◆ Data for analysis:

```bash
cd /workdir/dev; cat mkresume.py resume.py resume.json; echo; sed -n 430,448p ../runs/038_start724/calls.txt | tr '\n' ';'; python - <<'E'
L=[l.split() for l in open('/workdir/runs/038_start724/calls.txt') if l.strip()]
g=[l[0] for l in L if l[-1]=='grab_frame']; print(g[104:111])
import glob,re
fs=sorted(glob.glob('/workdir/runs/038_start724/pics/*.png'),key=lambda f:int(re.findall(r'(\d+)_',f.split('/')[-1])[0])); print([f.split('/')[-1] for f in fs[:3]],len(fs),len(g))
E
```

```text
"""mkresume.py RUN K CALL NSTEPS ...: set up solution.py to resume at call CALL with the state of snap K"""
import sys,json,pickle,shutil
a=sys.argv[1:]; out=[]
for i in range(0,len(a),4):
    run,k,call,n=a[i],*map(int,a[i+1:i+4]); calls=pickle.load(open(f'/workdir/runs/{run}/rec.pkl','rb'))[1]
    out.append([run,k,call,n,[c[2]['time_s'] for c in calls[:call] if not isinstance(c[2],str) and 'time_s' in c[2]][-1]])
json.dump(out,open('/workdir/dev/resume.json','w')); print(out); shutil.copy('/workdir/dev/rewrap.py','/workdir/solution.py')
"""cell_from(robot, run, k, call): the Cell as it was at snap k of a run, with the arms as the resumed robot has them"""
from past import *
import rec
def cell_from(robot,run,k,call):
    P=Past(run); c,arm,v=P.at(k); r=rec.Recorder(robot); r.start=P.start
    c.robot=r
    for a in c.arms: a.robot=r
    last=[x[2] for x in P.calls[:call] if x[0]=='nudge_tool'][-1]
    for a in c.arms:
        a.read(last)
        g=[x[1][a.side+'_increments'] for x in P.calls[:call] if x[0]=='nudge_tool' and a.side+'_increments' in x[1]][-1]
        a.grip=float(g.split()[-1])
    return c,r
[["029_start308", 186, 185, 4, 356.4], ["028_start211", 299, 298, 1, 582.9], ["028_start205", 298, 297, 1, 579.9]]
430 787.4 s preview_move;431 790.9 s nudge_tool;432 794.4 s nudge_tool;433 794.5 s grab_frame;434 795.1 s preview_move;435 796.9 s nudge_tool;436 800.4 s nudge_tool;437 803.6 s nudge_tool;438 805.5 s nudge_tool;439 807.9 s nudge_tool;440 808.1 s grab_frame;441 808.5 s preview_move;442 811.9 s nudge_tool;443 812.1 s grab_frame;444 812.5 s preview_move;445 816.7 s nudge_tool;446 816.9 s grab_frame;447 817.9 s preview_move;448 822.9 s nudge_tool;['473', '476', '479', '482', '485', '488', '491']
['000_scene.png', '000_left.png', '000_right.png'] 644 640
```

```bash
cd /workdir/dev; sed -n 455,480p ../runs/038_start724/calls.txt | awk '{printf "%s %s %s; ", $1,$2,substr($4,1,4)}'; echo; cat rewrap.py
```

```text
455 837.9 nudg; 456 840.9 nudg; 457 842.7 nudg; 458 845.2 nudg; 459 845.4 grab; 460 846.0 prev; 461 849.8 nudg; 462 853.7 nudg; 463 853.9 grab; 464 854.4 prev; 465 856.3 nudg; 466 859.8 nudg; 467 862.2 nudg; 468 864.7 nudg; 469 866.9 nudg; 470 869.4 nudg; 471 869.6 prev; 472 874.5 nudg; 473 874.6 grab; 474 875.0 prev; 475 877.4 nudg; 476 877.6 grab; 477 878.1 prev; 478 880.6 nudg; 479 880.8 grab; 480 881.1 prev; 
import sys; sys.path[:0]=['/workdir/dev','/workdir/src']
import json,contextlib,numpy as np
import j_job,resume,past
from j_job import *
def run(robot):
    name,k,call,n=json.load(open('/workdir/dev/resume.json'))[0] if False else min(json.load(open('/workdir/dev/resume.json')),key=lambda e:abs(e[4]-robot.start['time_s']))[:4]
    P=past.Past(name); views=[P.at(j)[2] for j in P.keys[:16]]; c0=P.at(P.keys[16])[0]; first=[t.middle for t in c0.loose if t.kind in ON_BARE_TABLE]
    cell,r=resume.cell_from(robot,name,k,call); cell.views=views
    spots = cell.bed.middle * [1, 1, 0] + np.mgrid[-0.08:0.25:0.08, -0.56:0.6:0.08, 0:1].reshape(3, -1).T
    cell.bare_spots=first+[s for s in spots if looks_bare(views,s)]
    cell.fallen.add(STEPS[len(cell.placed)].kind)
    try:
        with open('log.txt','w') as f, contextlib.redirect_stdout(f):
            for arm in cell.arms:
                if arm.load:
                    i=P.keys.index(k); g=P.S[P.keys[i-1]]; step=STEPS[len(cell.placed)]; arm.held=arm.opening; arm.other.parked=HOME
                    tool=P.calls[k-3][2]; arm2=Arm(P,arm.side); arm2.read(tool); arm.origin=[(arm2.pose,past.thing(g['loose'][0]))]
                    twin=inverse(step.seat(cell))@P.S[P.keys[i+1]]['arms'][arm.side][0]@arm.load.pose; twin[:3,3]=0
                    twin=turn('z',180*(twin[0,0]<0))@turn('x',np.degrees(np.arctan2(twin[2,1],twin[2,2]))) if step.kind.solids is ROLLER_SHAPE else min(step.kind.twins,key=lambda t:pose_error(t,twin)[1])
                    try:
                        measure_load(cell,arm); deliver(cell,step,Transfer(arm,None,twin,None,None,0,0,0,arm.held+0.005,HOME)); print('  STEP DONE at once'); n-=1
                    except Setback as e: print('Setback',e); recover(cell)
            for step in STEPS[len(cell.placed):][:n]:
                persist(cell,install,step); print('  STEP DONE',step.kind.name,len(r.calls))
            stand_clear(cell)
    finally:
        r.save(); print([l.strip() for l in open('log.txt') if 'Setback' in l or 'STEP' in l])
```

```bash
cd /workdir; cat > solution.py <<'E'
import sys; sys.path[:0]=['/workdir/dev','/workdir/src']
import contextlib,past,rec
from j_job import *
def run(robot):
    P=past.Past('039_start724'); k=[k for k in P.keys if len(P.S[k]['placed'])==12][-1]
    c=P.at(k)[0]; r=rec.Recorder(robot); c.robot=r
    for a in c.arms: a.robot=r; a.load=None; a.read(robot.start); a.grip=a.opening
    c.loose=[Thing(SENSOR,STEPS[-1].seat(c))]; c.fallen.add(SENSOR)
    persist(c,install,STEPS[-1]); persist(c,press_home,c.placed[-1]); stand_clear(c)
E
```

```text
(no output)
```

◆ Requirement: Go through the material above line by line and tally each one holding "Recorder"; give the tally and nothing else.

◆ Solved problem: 2